For the participants who continue durvalumab beyond progression, further disease progression is defined as an additional 10% increase in tumour burden with a minimum 5 mm absolute increase from the time of iCPD. This includes an increase in the sum of diameters of all target lesions and/or the diameters of new measurable lesions compared to the time of iCPD. Treatment should be discontinued permanently upon documentation of further progression.

New lesions are considered measurable at the time of progression if the longest diameter is at least 10 mm (except for pathological lymph nodes which must have a short axis of at least 15 mm). Any new lesion considered non-measurable at the time of initial progression may become measurable and therefore included in the tumour burden if the longest diameter increases to at least 10 mm (except for pathological lymph nodes which must have a short axis of at least 15 mm). In situations where the relative increase in total tumor burden by 10% is solely due to inclusion of new lesions which become measurable, these new lesions must demonstrate an absolute increase of at least 5 mm.

Primary tumour radiotherapy

This will follow institutional protocols, which need to be centrally reviewed during the credentialing of a centre. General principles are outlined below.

  • GTV (Gross Tumour Volume) – Gross primary disease evident on endoscopy as well as other modalities including CT, PET and MRI. Adjacent nodal disease can be included if encompassable within radiation portal but is not mandatory.

  • CTV (Clinical Target Volume) – GTV or ITV + 0-1 cm superiorly and inferiorly and 0-1 cm radially. Superior and inferior extent can be modified at investigator discretion, particularly if concerns regarding radiation dose to the lung.

  • PTV (Planning Target Volume) – CTV + 0.7 cm in all directions.

Radiation therapy will be delivered to the primary disease to a dose of 30Gy in 10 fractions at 3Gy per fraction, over 10 consecutive working days. Weekly chemotherapy (carboplatin AUC 2/paclitaxel 50 mg/m2) to be delivered on Day 1 (+ 1) and Day 8 (+ 1) of radiation therapy. Durvalumab 1500 mg should be delivered on Day 1 (+ 1) of radiation therapy. Planning technique – 3D conformal radiotherapy, Intensity Modulated Radiotherapy (IMRT) or Volumetric Modulated Arc Therapy (VMAT) may be used. PTV D98 to be covered by at least 95% of the prescribed dose (28.5Gy).

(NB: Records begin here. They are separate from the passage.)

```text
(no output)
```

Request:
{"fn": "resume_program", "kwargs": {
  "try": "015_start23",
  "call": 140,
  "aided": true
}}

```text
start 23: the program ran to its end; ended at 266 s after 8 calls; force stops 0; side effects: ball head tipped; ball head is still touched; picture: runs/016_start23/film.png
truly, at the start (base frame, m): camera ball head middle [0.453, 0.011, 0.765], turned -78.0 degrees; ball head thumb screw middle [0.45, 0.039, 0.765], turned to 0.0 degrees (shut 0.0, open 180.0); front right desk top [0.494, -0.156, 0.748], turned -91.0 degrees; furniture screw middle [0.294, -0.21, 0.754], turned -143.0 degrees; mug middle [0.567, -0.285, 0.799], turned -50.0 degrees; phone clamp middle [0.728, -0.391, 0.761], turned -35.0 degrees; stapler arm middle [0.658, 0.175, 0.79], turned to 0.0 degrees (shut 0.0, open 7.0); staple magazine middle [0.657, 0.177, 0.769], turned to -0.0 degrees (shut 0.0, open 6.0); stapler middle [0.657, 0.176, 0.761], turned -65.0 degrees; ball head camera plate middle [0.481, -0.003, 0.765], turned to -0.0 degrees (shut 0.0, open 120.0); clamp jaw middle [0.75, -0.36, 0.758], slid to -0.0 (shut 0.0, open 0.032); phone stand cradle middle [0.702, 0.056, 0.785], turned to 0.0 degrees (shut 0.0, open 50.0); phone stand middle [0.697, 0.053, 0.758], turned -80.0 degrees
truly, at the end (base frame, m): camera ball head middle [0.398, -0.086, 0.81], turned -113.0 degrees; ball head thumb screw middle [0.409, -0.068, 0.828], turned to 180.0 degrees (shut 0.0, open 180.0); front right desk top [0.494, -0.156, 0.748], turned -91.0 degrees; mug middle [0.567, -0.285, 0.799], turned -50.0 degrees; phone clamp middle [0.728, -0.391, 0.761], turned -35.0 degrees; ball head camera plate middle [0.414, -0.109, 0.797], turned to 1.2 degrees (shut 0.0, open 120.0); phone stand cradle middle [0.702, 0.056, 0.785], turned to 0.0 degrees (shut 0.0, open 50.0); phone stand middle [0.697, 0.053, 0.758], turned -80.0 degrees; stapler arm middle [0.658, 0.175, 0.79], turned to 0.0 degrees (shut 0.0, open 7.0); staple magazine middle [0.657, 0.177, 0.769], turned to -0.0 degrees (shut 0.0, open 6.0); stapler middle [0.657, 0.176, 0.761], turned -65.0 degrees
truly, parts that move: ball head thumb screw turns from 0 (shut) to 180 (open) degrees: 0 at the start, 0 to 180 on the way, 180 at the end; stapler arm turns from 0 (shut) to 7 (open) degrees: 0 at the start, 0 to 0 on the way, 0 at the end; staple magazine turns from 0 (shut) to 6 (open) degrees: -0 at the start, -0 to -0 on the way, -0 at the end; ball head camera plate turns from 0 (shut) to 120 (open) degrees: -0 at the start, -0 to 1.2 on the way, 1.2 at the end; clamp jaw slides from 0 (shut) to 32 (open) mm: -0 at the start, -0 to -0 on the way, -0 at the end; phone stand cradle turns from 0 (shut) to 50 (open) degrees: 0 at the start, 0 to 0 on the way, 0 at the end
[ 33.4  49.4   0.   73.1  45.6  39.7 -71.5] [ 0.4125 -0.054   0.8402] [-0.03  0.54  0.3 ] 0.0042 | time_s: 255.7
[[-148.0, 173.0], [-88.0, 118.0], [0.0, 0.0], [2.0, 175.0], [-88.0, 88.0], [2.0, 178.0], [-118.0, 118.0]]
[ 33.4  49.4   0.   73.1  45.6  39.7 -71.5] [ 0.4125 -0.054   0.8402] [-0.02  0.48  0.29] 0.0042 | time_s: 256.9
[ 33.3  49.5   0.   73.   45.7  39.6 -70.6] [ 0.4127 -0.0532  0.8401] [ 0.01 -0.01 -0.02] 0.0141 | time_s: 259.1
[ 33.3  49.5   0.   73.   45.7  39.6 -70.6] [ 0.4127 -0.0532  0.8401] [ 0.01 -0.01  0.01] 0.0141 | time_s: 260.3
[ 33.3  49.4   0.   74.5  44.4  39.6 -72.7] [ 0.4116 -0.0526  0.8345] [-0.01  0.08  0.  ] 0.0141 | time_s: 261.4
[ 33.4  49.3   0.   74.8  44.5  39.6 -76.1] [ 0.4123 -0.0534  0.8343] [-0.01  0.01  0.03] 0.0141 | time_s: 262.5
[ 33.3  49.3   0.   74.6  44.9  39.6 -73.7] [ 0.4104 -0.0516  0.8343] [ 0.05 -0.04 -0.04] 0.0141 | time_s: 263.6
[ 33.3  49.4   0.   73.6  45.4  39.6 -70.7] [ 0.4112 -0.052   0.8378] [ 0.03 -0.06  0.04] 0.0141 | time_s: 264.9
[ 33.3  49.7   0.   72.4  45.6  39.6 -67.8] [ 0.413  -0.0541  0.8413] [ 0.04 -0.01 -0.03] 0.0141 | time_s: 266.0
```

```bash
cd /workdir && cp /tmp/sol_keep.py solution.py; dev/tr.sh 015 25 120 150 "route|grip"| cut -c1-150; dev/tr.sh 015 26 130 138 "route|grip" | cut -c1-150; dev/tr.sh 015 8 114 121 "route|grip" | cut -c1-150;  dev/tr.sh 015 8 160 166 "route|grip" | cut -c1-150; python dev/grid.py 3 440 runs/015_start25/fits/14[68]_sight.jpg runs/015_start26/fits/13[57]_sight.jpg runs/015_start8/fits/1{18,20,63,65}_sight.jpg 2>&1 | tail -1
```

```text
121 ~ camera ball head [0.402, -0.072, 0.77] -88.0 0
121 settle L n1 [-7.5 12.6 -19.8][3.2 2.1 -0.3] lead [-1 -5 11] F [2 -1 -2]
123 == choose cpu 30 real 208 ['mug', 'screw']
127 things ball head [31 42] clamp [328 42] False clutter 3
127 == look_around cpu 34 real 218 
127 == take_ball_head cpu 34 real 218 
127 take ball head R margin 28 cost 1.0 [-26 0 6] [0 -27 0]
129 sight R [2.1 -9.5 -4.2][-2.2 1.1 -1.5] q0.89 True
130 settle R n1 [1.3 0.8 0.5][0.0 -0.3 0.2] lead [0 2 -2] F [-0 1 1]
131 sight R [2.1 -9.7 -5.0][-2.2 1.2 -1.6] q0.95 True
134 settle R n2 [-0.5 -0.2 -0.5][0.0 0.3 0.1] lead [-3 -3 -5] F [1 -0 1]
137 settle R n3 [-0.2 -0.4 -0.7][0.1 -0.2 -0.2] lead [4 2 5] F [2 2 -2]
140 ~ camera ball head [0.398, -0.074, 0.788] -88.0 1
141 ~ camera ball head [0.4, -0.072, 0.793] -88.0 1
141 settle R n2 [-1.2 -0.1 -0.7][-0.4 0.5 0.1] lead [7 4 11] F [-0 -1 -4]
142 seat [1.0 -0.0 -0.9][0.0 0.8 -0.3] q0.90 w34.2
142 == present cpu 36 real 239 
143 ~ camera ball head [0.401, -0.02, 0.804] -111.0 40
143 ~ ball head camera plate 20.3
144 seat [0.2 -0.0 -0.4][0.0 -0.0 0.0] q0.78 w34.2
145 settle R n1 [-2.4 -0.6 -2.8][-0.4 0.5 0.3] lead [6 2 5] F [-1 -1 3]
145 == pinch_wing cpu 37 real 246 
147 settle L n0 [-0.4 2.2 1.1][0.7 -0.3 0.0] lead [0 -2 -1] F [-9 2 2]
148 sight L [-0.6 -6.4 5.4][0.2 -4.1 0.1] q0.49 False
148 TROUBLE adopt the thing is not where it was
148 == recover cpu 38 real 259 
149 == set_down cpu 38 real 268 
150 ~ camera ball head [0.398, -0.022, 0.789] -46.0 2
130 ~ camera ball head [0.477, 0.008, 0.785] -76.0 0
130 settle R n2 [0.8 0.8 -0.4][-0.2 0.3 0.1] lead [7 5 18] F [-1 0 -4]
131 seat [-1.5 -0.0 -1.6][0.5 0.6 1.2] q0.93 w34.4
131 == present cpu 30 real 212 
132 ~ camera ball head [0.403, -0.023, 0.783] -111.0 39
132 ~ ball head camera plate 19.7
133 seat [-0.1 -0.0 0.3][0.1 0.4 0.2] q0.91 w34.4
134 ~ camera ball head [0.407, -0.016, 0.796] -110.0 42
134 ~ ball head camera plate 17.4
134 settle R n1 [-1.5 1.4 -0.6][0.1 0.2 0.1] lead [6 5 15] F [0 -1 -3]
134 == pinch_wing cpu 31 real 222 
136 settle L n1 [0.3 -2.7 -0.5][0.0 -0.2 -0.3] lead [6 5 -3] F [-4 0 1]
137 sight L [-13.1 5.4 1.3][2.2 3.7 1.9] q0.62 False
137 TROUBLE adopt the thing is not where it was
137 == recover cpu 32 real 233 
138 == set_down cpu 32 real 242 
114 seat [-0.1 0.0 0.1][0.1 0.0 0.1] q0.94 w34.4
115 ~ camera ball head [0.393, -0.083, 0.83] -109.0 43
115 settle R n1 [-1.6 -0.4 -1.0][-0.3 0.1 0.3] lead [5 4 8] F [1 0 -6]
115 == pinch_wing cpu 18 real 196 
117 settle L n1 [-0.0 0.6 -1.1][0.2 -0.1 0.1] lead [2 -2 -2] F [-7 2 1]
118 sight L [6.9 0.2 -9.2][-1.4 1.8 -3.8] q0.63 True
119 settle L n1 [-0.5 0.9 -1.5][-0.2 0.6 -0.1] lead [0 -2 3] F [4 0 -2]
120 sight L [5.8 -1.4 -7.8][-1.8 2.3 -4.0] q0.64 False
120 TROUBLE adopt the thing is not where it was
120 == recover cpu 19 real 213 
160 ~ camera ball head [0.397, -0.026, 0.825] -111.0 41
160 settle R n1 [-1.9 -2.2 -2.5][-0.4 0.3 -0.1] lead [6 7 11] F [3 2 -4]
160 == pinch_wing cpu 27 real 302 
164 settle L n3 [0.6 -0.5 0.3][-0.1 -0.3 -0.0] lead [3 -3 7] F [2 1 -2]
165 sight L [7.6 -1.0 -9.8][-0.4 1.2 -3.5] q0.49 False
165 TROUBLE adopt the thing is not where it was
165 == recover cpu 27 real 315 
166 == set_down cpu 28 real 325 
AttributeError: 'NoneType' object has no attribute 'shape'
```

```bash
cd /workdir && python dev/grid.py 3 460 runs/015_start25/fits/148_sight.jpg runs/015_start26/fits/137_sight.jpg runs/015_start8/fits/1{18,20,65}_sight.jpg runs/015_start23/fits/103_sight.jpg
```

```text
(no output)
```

Stereotactic body radiotherapy (SBRT) to a single metastatic site

A single metastasis will be treated with stereotactic radiotherapy (24Gy in 3 fractions) 4 weeks after the completion of the chemoradiotherapy to the primary tumour. When selecting a lesion for stereotactic treatment the lesion should be at least 10 mm in size in the short axis for the purposes of delineation and localisation at the time of treatment. If more than one lesion can be treated, the treating radiation oncologist has the discretion to identify which lesion should be treated. This may be an FDG-PET avid lymph node, lung, adrenal or liver lesion. Bony metastases can be targeted, but may be less immunogenic, and hence the preference is to treat a soft tissue lesion. The metastasis being treated must not have received significant dose (i.e. must have Dmax<3Gy) in the previously irradiated primary tumour field. Similarly, if an organ at risk can receive dose from both the CRT and SBRT, this must also be considered in both lesion selection as well as organ tolerance. Patients in whom a suitable metastasis for SBRT cannot be identified, but otherwise meet PALEO eligibility criteria, should be discussed with the Radiation Oncology Study Chair.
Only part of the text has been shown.